Lodhi hat zur Thematik eine Facebook-Veranstaltung erstellt, deren Teilnehmerzahl innerhalb weniger Tage auf fast 5000 hochschnellte.

 

Patrick Merkel, Inhaber und Geschäftsführer des Club Stairs & Stairs:
"Das Stars & Stairs wäre davon nicht betroffen, da wir wegen unserer besonderen Lage im Rotlichtviertel eine Sondergenehmigung haben. Wir haben auch keine Probleme oder Zwischenfälle. Aber unabhängig davon bin ich absolut gegen eine Sperrzeitverlängerung. Nürnberg will eine Großstadt sein und alleine von der Außendarstellung her, was den Tourismus betrifft, würden wir uns zur Lachnummer machen. Die Stadt würde an Attraktivität verlieren.

 

Ich denke auch, dass die Gewalt eher zunehmen würde. Die Leute gehen ja dann um drei nicht nach Hause, sondern hängen auf der Straße rum und unsere Türsteher sind dann nicht mehr da, um für Ruhe zu sorgen.

 

Natürlich spülen die Sondergenehmigungen auch Geld in die städtischen Kassen.  Aber für uns Gastronomen würde es einen finanzieller Einbruch bedeuten. Jetzt haben wir schon die strenge Feiertagsregelung. Wir sind auch wirtschaftliche Unternehmen. Der Kampf ist eh härter geworden und irgendwann macht es einfach keinen Spaß mehr."

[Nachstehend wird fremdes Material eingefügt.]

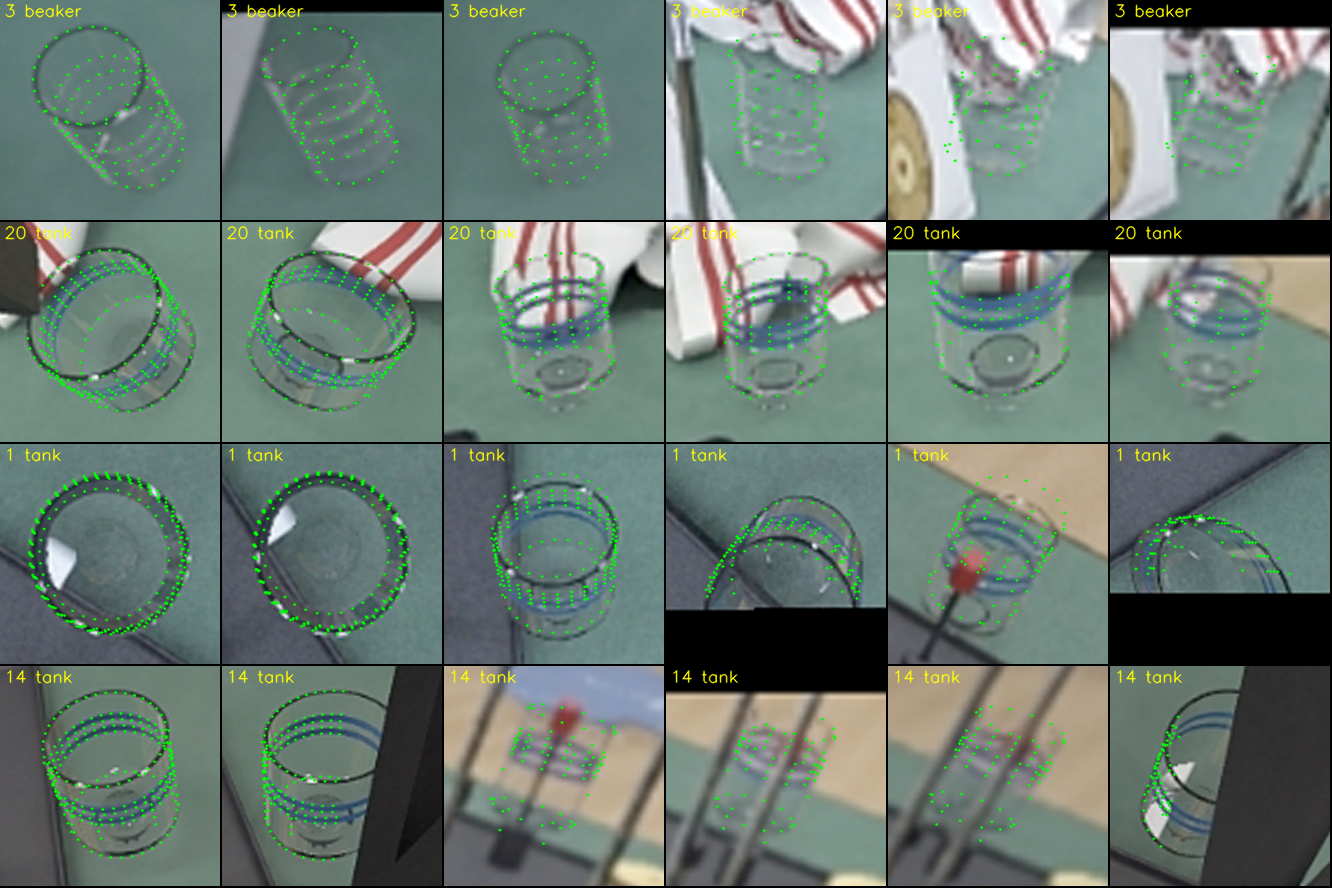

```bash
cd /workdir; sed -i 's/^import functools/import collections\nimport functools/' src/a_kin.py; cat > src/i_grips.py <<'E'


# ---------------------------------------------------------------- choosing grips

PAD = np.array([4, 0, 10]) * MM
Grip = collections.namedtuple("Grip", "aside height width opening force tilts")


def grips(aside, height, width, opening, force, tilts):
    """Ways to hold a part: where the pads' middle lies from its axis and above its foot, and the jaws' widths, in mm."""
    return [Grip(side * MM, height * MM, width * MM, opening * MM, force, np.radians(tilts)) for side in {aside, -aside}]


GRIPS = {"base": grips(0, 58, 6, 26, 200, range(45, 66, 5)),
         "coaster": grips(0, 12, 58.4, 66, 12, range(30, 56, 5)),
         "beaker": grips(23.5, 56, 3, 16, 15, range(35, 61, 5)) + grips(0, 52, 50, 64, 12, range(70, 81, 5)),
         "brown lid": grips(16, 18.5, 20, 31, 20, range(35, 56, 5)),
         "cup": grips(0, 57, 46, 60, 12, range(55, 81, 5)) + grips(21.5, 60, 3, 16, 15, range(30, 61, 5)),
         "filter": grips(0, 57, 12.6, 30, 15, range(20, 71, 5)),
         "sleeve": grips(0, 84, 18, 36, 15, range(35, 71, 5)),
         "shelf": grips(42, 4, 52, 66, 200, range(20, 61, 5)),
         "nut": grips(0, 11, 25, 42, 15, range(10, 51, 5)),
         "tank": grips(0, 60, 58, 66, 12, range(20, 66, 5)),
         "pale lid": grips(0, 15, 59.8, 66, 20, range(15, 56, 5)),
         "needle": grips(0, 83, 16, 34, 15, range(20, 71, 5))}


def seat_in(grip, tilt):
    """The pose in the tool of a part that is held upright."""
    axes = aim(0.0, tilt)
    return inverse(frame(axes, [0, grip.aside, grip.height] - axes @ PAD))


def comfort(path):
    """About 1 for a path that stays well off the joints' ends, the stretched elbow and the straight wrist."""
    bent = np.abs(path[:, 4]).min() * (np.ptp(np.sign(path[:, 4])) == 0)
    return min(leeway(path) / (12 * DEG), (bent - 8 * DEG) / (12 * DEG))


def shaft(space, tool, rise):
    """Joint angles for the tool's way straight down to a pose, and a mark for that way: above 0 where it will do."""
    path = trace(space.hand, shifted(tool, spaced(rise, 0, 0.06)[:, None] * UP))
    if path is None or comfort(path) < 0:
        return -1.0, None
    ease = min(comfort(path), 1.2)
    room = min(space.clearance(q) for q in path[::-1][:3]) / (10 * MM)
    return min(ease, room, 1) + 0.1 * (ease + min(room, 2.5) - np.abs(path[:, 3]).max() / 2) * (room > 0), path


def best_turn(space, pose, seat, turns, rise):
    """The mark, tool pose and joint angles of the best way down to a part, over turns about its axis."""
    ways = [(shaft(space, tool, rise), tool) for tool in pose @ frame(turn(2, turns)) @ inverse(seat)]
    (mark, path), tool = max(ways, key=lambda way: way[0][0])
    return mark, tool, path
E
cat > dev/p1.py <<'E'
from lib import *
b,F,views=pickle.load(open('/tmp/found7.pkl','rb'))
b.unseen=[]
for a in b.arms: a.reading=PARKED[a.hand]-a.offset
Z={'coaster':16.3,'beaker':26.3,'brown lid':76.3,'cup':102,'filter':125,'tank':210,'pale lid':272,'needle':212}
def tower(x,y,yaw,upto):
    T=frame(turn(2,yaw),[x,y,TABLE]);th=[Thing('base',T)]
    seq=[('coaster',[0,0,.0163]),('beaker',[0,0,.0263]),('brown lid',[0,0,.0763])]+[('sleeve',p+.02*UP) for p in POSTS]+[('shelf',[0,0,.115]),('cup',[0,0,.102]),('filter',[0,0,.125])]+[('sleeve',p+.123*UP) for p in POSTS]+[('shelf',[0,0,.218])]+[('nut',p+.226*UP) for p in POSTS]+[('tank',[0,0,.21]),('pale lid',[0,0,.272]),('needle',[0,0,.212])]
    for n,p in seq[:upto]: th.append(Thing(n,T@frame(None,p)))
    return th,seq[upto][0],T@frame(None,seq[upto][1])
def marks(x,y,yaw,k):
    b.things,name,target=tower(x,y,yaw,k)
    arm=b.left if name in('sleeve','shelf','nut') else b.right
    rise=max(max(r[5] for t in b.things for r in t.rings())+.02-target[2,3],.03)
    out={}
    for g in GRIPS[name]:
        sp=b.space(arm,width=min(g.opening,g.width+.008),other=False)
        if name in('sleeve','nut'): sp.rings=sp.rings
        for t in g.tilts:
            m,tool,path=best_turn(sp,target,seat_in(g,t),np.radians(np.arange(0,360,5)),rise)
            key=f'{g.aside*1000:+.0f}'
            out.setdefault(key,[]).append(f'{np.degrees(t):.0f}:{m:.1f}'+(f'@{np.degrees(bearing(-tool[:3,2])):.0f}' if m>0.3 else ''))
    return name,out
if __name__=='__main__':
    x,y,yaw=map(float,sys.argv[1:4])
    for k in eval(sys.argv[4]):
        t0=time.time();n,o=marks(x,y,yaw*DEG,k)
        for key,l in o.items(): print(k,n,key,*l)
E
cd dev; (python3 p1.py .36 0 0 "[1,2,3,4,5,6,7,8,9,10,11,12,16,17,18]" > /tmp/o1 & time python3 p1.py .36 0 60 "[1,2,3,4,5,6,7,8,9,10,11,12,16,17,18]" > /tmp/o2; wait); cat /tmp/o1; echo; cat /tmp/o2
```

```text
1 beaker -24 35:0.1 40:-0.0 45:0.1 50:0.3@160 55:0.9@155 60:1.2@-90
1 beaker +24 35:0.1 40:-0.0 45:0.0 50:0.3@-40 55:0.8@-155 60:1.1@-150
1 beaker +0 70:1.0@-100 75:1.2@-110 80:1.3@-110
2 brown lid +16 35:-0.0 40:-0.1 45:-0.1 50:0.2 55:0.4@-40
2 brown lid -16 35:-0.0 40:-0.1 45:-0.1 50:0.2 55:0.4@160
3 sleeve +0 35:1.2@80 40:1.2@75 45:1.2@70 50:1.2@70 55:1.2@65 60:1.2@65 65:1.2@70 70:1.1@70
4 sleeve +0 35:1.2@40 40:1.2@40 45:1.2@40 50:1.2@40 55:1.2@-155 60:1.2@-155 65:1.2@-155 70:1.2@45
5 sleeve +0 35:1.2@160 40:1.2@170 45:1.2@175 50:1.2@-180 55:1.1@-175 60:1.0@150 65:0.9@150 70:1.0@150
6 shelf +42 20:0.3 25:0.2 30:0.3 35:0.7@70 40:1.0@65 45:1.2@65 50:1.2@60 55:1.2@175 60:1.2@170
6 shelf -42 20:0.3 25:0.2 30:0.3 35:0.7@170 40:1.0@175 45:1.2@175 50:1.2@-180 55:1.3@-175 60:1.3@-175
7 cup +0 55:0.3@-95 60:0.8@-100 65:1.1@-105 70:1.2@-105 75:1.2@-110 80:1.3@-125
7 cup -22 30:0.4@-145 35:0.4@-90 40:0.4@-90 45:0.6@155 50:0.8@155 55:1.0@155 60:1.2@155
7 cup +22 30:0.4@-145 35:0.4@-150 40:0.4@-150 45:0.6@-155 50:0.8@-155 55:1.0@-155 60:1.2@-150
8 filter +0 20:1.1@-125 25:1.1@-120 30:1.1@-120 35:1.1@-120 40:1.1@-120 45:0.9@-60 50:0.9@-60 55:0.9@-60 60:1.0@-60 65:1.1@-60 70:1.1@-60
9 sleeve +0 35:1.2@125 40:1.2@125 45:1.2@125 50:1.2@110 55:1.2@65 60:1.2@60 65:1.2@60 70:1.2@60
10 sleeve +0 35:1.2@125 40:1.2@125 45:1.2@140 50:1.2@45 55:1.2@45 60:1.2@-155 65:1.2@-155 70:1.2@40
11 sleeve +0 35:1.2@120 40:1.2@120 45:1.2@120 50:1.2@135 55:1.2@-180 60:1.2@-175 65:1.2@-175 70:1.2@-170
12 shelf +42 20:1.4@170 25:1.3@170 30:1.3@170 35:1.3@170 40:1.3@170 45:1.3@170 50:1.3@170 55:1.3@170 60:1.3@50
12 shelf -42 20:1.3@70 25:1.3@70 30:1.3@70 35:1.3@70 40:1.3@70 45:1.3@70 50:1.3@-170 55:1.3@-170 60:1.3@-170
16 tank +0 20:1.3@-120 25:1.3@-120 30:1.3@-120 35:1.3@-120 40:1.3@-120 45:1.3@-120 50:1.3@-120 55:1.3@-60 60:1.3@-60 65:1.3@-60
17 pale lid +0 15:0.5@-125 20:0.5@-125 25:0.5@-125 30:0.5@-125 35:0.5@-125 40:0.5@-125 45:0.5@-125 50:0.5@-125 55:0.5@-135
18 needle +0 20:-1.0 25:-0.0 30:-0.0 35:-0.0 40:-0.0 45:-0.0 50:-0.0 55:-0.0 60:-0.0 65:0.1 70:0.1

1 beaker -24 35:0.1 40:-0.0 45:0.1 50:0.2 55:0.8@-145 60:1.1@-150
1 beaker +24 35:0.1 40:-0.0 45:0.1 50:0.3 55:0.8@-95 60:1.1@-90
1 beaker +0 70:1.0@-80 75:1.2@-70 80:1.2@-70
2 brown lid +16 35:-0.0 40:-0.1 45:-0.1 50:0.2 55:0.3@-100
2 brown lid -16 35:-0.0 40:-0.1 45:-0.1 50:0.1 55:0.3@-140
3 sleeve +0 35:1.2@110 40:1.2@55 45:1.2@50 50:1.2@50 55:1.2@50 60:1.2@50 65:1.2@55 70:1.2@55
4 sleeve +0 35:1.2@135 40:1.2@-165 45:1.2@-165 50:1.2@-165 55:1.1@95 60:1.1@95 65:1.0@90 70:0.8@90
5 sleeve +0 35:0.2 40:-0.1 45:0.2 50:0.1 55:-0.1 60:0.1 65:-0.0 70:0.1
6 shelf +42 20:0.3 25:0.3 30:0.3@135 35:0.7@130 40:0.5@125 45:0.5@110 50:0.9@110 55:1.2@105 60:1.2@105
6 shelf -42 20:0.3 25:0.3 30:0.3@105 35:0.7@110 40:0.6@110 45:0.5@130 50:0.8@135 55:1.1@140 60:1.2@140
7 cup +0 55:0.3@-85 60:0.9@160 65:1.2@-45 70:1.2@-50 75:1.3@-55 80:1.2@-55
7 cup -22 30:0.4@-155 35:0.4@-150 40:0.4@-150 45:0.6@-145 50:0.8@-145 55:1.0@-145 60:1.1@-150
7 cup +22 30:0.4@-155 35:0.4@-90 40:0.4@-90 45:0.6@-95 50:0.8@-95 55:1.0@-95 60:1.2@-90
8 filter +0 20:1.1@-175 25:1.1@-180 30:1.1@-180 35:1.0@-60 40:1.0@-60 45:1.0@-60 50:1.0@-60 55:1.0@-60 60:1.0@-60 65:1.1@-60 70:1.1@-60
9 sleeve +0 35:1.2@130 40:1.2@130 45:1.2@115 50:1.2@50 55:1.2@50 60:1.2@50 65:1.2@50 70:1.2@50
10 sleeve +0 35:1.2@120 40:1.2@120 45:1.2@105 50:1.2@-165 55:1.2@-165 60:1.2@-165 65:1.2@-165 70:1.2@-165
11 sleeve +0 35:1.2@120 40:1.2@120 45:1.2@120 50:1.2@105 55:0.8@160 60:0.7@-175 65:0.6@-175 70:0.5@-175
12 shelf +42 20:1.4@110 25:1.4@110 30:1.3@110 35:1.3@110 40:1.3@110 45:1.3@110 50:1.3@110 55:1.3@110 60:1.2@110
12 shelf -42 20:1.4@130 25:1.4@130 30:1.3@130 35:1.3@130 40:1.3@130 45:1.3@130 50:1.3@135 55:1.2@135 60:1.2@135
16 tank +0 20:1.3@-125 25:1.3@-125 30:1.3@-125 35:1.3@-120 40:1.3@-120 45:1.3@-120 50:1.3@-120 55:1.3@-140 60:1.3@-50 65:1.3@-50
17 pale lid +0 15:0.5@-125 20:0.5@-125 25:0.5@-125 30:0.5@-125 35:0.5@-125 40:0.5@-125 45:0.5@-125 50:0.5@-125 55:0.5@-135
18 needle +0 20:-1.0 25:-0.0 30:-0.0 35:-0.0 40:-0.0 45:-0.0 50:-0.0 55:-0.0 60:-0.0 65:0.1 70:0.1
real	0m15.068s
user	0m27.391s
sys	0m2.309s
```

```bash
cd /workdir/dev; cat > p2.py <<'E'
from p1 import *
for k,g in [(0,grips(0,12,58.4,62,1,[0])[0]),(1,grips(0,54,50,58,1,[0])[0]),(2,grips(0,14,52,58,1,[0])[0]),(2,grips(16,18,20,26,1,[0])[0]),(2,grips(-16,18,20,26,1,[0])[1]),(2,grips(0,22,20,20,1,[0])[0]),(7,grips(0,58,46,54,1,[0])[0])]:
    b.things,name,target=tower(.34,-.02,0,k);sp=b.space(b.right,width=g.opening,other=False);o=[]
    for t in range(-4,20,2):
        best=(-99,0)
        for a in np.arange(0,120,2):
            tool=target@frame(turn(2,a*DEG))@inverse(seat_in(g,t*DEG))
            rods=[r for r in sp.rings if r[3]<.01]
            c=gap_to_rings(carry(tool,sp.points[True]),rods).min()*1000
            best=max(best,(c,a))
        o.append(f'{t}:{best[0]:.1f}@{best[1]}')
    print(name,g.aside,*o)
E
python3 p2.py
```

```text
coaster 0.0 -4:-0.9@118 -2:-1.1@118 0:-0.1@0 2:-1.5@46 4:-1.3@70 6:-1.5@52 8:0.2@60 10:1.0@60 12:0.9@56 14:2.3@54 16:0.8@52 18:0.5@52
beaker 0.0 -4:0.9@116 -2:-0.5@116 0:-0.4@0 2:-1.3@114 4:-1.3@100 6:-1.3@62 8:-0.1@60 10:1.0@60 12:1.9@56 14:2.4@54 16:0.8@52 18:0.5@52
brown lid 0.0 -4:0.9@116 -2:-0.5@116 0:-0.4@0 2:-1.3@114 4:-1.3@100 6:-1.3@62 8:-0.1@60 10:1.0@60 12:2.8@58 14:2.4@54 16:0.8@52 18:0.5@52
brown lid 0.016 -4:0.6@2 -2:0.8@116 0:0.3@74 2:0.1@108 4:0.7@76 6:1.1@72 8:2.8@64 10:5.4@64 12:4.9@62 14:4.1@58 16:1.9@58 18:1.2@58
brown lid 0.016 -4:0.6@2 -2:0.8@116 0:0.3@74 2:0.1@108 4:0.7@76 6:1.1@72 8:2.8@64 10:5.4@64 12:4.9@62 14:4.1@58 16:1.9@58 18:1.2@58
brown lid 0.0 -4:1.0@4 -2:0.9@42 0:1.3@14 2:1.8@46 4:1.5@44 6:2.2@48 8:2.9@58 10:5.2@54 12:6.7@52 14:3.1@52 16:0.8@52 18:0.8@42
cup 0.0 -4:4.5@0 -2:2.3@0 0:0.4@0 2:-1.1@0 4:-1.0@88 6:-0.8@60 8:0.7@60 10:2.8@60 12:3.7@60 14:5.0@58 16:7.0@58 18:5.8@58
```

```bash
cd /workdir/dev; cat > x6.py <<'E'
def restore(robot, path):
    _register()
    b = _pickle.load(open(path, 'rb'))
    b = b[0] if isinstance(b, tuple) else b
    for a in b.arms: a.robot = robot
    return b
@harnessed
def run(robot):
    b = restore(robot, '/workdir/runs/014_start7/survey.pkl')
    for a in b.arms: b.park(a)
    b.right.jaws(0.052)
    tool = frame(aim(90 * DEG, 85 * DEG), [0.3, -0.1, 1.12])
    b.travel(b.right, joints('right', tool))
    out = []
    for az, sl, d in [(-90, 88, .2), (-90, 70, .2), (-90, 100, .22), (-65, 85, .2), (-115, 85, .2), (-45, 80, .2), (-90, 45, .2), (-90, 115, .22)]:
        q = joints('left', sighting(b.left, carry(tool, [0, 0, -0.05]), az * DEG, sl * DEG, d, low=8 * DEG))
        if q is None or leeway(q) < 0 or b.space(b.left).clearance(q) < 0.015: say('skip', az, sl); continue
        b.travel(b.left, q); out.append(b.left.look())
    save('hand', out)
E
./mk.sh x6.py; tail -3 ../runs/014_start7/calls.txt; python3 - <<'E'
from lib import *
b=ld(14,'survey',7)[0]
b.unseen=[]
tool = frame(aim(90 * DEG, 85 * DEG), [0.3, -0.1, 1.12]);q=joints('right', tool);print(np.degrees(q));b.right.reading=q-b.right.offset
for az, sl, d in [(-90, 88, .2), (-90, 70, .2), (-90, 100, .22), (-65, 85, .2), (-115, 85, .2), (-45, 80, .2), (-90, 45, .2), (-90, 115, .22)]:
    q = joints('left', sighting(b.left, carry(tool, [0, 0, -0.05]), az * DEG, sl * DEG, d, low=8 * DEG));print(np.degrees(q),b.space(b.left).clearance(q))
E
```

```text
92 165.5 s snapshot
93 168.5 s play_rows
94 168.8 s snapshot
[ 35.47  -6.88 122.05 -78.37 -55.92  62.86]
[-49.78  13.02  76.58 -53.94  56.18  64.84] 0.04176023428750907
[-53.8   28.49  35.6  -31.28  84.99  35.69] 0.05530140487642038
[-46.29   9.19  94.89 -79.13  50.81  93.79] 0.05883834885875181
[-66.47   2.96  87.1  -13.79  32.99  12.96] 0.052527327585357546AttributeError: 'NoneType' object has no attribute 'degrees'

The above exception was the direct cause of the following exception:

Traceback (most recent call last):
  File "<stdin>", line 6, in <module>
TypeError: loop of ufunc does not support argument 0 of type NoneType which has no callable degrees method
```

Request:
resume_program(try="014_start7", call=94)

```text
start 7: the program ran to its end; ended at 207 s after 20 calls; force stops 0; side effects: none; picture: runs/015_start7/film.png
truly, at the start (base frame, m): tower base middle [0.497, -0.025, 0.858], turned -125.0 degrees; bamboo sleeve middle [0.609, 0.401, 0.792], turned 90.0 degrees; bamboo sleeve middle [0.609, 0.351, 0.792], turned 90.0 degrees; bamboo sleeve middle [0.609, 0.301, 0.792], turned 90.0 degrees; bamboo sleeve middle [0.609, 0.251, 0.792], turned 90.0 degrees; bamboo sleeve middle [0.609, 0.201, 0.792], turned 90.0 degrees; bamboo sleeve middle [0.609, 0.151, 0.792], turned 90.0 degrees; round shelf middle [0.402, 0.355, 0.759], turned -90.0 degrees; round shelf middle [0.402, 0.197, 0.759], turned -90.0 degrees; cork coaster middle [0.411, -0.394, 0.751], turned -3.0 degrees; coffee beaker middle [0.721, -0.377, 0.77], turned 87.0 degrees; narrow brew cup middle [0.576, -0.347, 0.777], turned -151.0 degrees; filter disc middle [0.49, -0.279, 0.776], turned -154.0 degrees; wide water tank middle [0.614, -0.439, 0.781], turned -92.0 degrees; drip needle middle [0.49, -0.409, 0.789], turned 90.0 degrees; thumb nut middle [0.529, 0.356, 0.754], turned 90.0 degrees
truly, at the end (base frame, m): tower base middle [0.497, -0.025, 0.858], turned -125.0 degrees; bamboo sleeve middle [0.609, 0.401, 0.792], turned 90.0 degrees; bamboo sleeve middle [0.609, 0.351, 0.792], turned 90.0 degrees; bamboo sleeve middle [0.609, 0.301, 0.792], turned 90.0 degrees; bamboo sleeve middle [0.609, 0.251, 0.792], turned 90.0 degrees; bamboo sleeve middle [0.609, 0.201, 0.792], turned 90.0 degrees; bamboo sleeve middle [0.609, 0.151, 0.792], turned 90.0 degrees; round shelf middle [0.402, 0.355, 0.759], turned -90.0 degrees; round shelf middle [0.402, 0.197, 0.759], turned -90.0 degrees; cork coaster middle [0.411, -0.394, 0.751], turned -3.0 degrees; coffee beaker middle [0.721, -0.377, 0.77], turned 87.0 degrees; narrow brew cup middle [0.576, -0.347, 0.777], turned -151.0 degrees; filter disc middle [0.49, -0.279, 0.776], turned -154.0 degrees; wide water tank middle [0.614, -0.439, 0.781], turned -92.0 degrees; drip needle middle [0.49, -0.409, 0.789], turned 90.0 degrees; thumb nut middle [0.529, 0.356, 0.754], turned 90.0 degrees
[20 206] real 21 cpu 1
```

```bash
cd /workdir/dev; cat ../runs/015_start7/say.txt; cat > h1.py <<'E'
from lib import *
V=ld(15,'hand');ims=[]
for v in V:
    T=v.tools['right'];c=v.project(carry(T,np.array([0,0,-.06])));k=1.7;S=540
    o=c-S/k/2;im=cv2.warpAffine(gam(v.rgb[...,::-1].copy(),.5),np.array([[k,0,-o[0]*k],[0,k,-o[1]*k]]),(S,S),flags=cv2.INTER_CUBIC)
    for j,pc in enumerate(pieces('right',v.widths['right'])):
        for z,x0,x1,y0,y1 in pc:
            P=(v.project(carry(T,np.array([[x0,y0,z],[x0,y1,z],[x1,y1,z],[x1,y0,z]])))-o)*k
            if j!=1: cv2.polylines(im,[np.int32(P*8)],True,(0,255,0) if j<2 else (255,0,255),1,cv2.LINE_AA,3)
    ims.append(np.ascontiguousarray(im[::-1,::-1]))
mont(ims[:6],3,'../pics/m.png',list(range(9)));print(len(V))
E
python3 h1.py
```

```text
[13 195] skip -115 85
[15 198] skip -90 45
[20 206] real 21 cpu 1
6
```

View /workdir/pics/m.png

Lutz Morich, Inhaber der Soundbar Mitte:

"Die lokalen Bemühungen, sich mit der selbst ernannten 'Metropolregion' einen weltoffenen Anstrich zu verpassen, erscheinen am Rande der Putzstunden-Diskussion geradezu rührend. Im Falle einer weiteren Einschränkung des Freizeitangebotes sollte der Begriff 'Metropolregion' für unsere Lebkuchenstadt folgerichtig zensiert werden. In einer 'Metropole' leben auch Menschen (vorzugsweise viele Menschen) und diese Grundbedingung zieht auch kulturelle und soziale Verantwortung nach sich.

Eine Metropole drückt sich durch soziale und kulturelle Vielfalt und Dynamik aus...sie 'pulsiert'. Und auch Musik ist Kultur. Außerdem gibt es auch eine soziale Kultur, die auf menschlichem Zusammensein und Kommunikation basiert. Sogar unsere freistaatlichen Patronen der Landeshauptstadt München (Weltstadt mit Herz) konnten sich – besser spät als nie – nicht der Erleuchtung erwehren, dass ein attraktives Kulturangebot nicht nur aus den antiken Exponaten des deutschen Museums besteht. Nach einer einjährigen Testphase in München wurde dort 2004 und ab 2005 im ganzen Freistaat die Sperrstunde wie in Nordrhein-Westfalen auf eine Putzstunde von fünf bis sechs Uhr verkürzt. Und unsere Ratsherren der 'Metropolregion' rudern ungeachtet jeder kulturellen Realität mit voller Kraft in Geisterrichtung zurück zur Geisterstadt.

Dass die Freizeitangebote unserer Region nicht ohne ungeliebte Begleiterscheinungen funktioniert, soll unbestritten bleiben. Jedoch hat die Gastronomie solche Begleiterscheinungen alles andere als exklusiv gepachtet."